The Secret to Successful Business Intelligence: A Top-Notch Data Warehouse
Outdated information and disagreement over data definitions was impeding Rensselaer Polytechnic Institute's progress. To the rescue: a business intelligence plan that emphasized end user buy-in and support for accurate data.
Another early project, which aimed to assist admissions, fed current applicants' data into the data warehouse. Assessing applications—who was applying, how desirable candidates were in comparison to others, who had accepted and so on—had been a matter of looking at outdated information. Through business intelligence reporting, decision makers can see daily changes to the application mix. This has enabled the school to choose more selectively based on the right combination of students they want to admit according to such factors as academic excellence, leadership, diversity of experience, geography, gender and ethnicity.
Create one version of data truth.
Rensselaer created cross-functional groups to establish data accuracy, including teams which created common data definitions. Such activity, no matter how difficult it may be to get agreement, is crucial for the success of a business intelligence project. Kolb lists "one version of the truth" as the top reason why the effort has borne fruit.
Colin White, founder and president of BI Research, agrees. End-user-facing business intelligence tools and dashboards may seem to be the sexier aspects of BI, but data warehouses and the data governance to ensure clean and consistent data are the foundation of successful business intelligence. "Garbage in, garbage out: Unless you've got accurate data you don't get the benefits," he says. Deploying an enterprise data warehouse is often the one way you can guarantee clean and consistent data.
To ensure that data stays clean, you must put processes in place to make sure people find mistakes and correct them, says Ora Fish, project manager of data warehouse and business intelligence for Rensselaer. The university designated "data stewards" and "data experts" early in the project and made them accountable for the cleanliness of the data. "People are not going to do it out of the goodness of their heart," says Fish. Functionally, the data stewards are associate vice presidents and are responsible for setting procedures and policies for data management. Data experts are typically senior managers who report to the stewards. The data experts meet to set campuswide data definitions and take responsibility for any necessary cleanup of existing information.

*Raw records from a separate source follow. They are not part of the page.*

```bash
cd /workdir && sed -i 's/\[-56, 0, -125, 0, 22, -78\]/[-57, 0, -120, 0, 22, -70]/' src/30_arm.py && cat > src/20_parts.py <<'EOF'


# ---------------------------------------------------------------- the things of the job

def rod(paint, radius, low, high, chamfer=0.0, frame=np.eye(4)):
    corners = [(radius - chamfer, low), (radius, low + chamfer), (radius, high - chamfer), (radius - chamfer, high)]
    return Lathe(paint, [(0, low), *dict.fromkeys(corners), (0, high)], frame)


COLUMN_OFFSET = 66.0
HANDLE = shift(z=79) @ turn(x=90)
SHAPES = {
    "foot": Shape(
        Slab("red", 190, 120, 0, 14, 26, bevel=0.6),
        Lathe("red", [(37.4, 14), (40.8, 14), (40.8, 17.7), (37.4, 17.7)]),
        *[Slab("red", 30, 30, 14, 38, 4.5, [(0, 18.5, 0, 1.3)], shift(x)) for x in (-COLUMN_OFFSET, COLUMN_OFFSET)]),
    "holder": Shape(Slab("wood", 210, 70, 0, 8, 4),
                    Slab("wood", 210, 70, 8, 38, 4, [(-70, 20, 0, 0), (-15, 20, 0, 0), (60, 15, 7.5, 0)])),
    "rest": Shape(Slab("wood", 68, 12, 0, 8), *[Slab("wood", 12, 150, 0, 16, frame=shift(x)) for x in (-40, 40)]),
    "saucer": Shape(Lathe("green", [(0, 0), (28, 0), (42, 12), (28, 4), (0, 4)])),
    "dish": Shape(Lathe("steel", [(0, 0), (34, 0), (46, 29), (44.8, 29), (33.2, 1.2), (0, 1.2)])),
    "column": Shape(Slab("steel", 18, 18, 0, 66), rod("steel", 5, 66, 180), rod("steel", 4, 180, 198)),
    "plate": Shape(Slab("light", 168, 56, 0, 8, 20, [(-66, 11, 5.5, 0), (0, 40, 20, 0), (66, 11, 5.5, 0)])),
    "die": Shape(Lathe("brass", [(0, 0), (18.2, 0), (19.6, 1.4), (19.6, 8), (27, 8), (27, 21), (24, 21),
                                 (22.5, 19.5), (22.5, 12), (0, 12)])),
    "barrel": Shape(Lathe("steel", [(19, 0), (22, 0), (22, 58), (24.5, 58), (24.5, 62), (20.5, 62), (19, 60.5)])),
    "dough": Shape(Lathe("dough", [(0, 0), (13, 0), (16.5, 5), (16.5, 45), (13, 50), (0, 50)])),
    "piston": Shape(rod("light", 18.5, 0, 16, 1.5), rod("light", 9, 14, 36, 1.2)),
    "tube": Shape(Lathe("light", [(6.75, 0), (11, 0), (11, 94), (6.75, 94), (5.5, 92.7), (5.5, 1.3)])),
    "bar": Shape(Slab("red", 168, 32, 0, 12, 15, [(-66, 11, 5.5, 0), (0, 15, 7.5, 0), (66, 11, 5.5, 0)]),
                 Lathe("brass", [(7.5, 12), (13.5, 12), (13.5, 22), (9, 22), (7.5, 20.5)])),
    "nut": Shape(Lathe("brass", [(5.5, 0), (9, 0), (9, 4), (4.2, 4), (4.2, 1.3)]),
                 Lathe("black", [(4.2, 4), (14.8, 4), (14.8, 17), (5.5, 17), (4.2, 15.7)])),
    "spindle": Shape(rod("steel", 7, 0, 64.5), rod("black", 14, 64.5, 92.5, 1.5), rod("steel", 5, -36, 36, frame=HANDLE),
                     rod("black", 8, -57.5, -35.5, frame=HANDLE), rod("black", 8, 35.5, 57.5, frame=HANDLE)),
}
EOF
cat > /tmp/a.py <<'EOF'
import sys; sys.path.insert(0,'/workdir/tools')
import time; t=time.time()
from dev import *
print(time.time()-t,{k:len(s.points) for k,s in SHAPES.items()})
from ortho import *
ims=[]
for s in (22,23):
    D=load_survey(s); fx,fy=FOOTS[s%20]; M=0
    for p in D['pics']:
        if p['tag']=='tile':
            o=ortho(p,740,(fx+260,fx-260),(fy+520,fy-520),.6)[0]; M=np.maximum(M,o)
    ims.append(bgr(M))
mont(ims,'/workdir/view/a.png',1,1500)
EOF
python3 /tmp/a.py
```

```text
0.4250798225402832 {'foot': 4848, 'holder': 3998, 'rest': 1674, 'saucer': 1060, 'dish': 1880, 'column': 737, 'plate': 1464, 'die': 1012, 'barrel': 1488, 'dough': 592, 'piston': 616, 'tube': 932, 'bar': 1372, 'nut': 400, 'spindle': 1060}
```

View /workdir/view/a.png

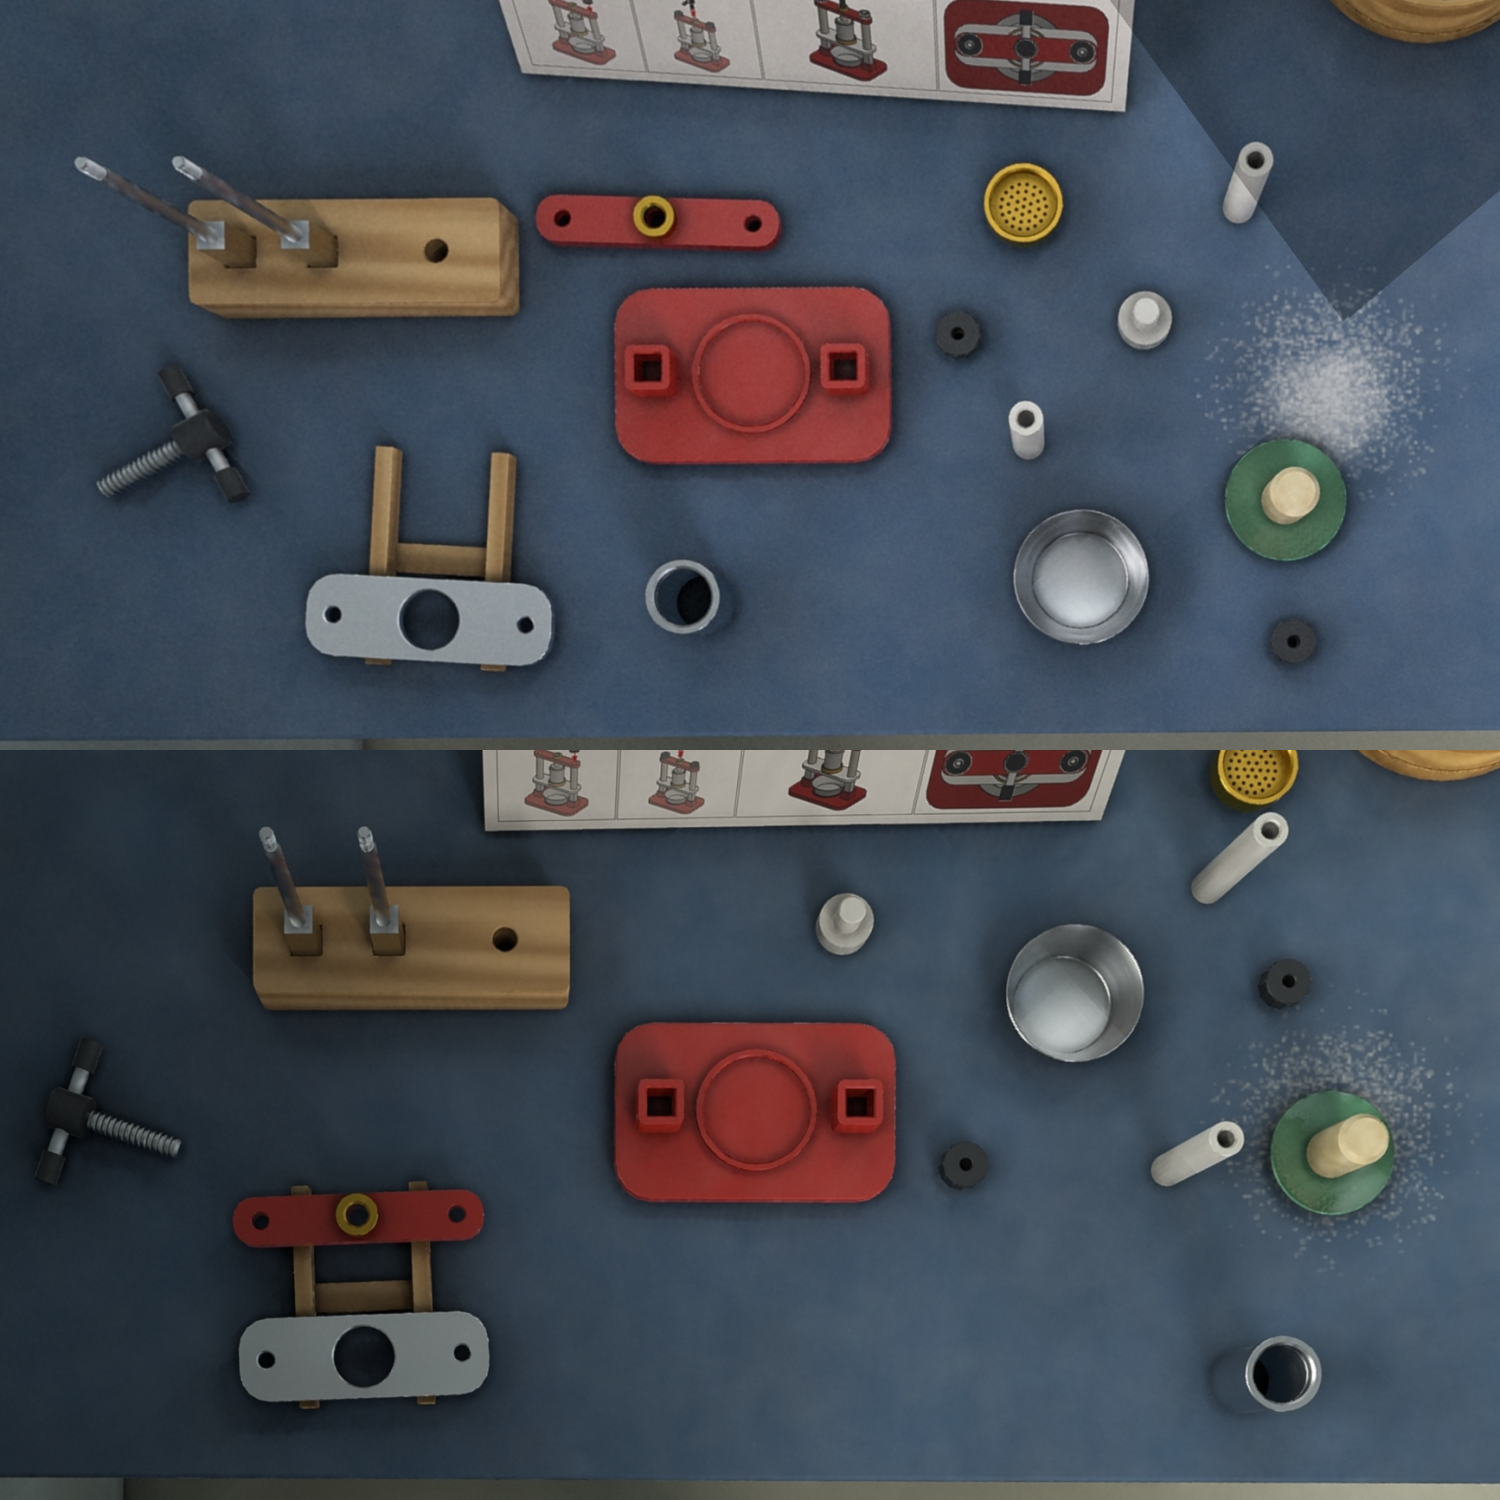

In addition, Rensselaer has other ways to enforce data cleanliness. One way is to define business rules for the data warehouse so that erroneous data is rejected (for example, if an expenditure is submitted against a fund that is not active or if a student is given two acceptances) and an e-mail is sent to the owner to correct it. Another is to mark nonstandard data (such as a grant that is submitted without a code, with permission from a key business user). A third is to have reports and queries analyzed regularly by data experts.